榎戸誠の情熱的読書のすすめ -3つの読書論・ことばのオアシス・国語力常識クイズ(一問一答!)-

密会相手の人妻から指定された再会場所で、騎士が目にしたのは―― ・・・【情熱的読書人間のないしょ話(1859)】

【amazon 『ドイツ怪談集』 カスタマーレビュー 2020年5月16日】 情熱的読書人間のないしょ話(1859)

フサゲイトウ(さまざまな色)、アフリカン・マリーゴールド(橙色、黄色)、マンデヴィラ ‘サン・パラソル’(赤色)、サルヴィア(紫色)の花が咲いています。

閑話休題、『ドイツ怪談集』(種村季弘編、河出文庫)に収められている『騎士バッソンピエールの奇妙な冒険』(H・V・ホーフマンスタール著、小堀桂一郎訳)は、ペストが猖獗を極めるパリを舞台に、騎士と人妻とのアヴァンチュール(恋の火遊び)の思いもかけない結末が強烈な印象を与える短篇です。

「私」は、小間物屋の粋な若女房と逢い引きをすることになります。「馬を進めながら、私は供廻りに、私があの女とあいびきできるような場所をどこか知らないかと聞いてみた。その男が答えて言うには、あの女をある取持ち婆さんの家へ連れて行っておきましょう、と言う」。

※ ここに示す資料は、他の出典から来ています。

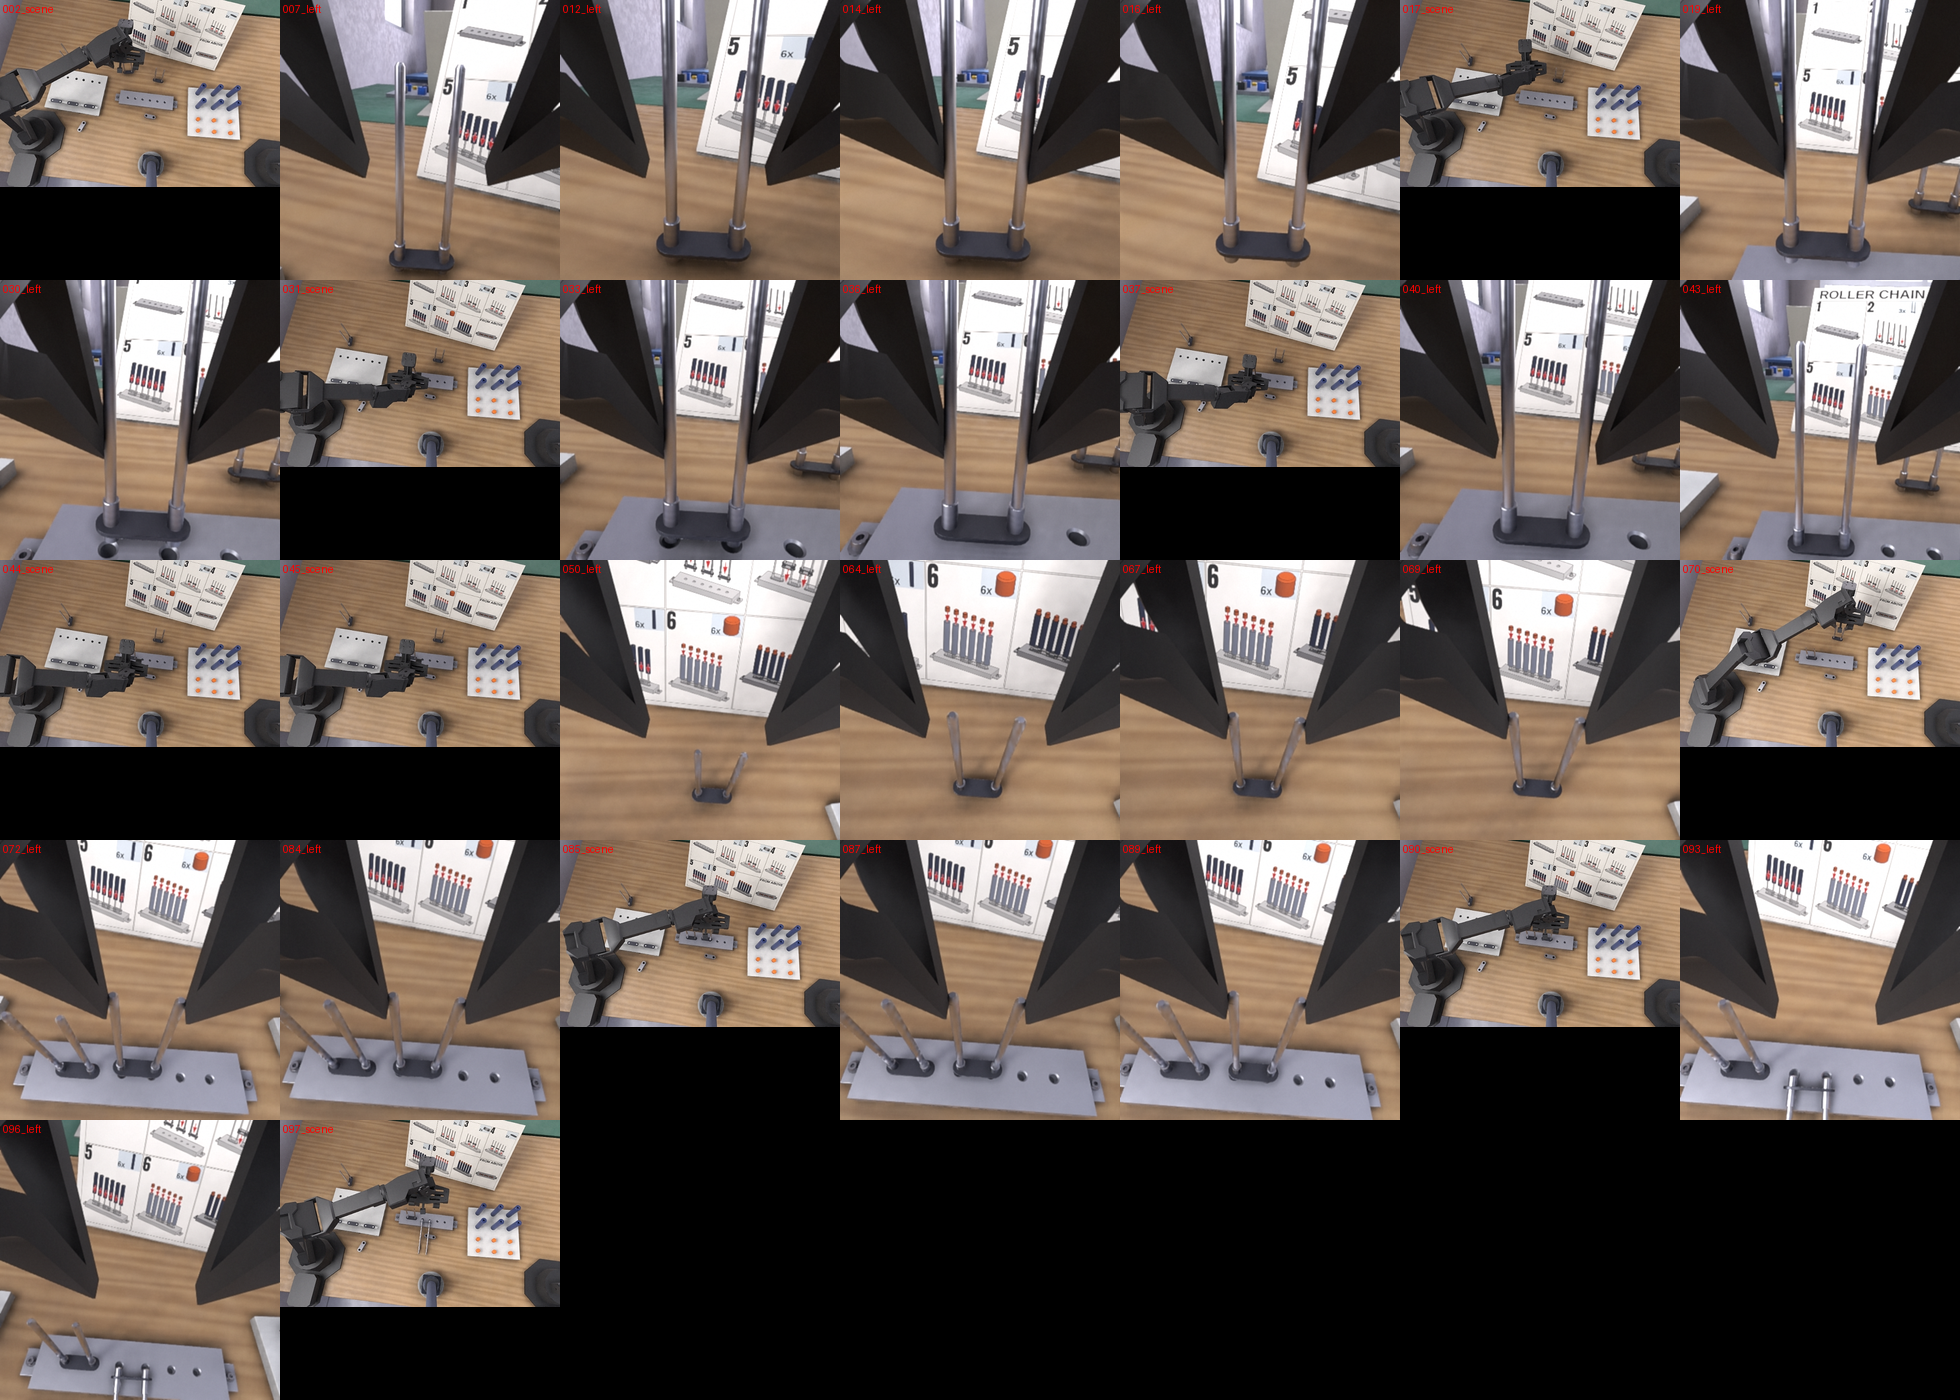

「その晩私が出かけてゆくと、年の頃は二十(はたち)ばかりの相当な器量好しの女房がベッドに腰をかけていて、そばに丸めた背中を頭からすっぽりと黒い布で包んだ取持ち婆さんが、何かしきりに女に言いふくめている様子だ。・・・その若妻はつぶらな眼でじっと炎に見入っている。そのちょっとした身のこなし一つで、女はそのいやらしい婆さんから何千里もの彼方に距立った存在になっているのだった」。二人は官能的な一夜を過ごします。

そして、翌朝、3日後の深夜に、彼女の伯母の家で再会することを約して別れます。

彼女から教えられたその家の部屋で、私が目にしたのは――。あまりの凄まじさ、恐ろしさに息を呑んでしまいました。